The overwhelming majority of people living in the Middle East nations are Muslim and the realm is the birthplace of Christianity. The Muslim culture continues to pressure the Cristian followers to convert, leave the realm, or be killed. The disagreements, fighting, and killings continue to exist and there does not seem to be a resolution for peace with these people living in the Middle East.
According to Ismail, K. (September 22, 2013), a suicide attack in Peshawar, Pakistan on a Christian church killed 78 people and wounded more than 120. The attack happened when the Christian worshipers were dismissed from the service. At this time, all of a sudden, an explosion occurred followed by another. Of the 78 killed, 34 included women and 7 children.
The attack coincided with a broader wave of attacks on religious minorities, including Shiite Muslims this year. In March, a Muslim mob swarmed through a Christian neighborhood in the eastern city of Lahore, burning two churches and more than 100 houses. Christians also frequently find themselves accused of blasphemy under Pakistan’s strict blasphemy laws.
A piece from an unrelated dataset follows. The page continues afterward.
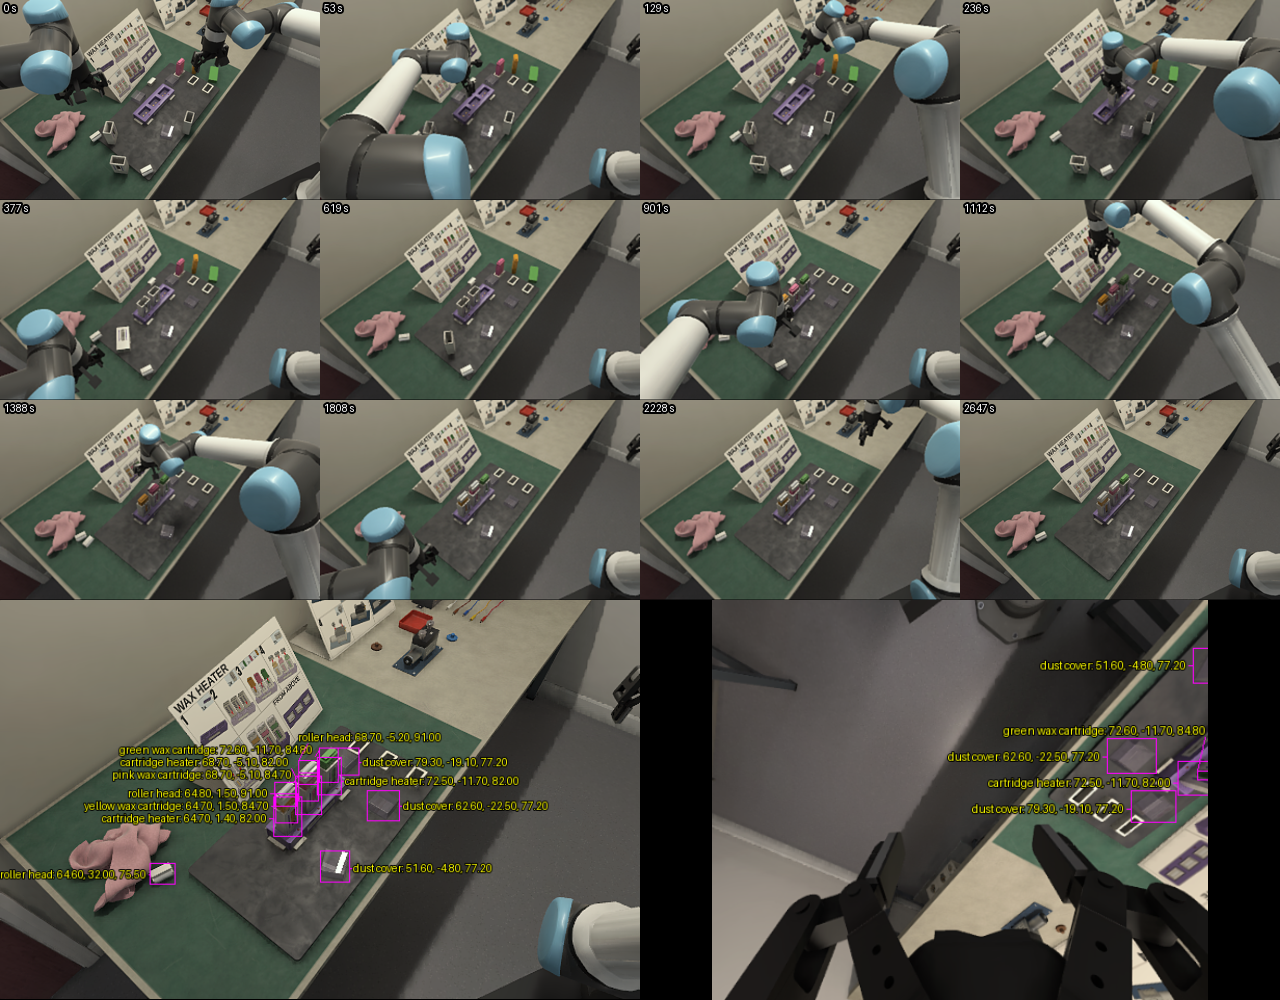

The attacks are mostly orchestrated by Sunni extremist militant groups, although some have also been claimed by the Pakistani Taliban. Prime Minister Nawaz Sharif has been trying to initiate peace talks with the Pakistani Taliban, aimed at ending a decade of violence. Mr. Khan said he believed that the bombings were an attempt to sabotage the peace talks. “A conspiracy is being hatched to drag the country back to the 10-year-old morass,” he said, referring to the time when former President Pervez Musharraf allied himself with the United States in the effort against militancy and extremism.
According to British Broadcasting Corporation, “The BBC reports that 'militants linked to [the] Pakistani Taliban have said they carried out the bombing. The group, Jandullah*, it was in retaliation [for] U.S. drone strikes in Pakistan's tribal northwest.”
According to Wikipedia, (October 2013). Jundallah is a terrorist group organized by Iran. It is also known as People’s Resistance Movement of Iran (PRMI). The United States has classified this organization as a terrorist group.
Last month, Iran’s leader, President Hassan Rouhani met with President Barrack Obama in New York to discuss the lifting of sanctions to build nuclear weapons. They were the first talks between Iran and U.S. leaders in more than 30 years. The meeting and negotiations did not go well and President Hassan stated; “The American government is untrustworthy, supercilious and unreasonable, and breaks its promises.” B.B.C. News, (October 2013).

According to Xfinity Associated Press, on October 5, 2013; Ayatollah Ali Khamenei, whose speech was broadcast on state TV, also said the U.S. was "untrustworthy." He previously has said he's not opposed to direct talks with the U.S. to resolve Iran's nuclear standoff with the West but is not optimistic.”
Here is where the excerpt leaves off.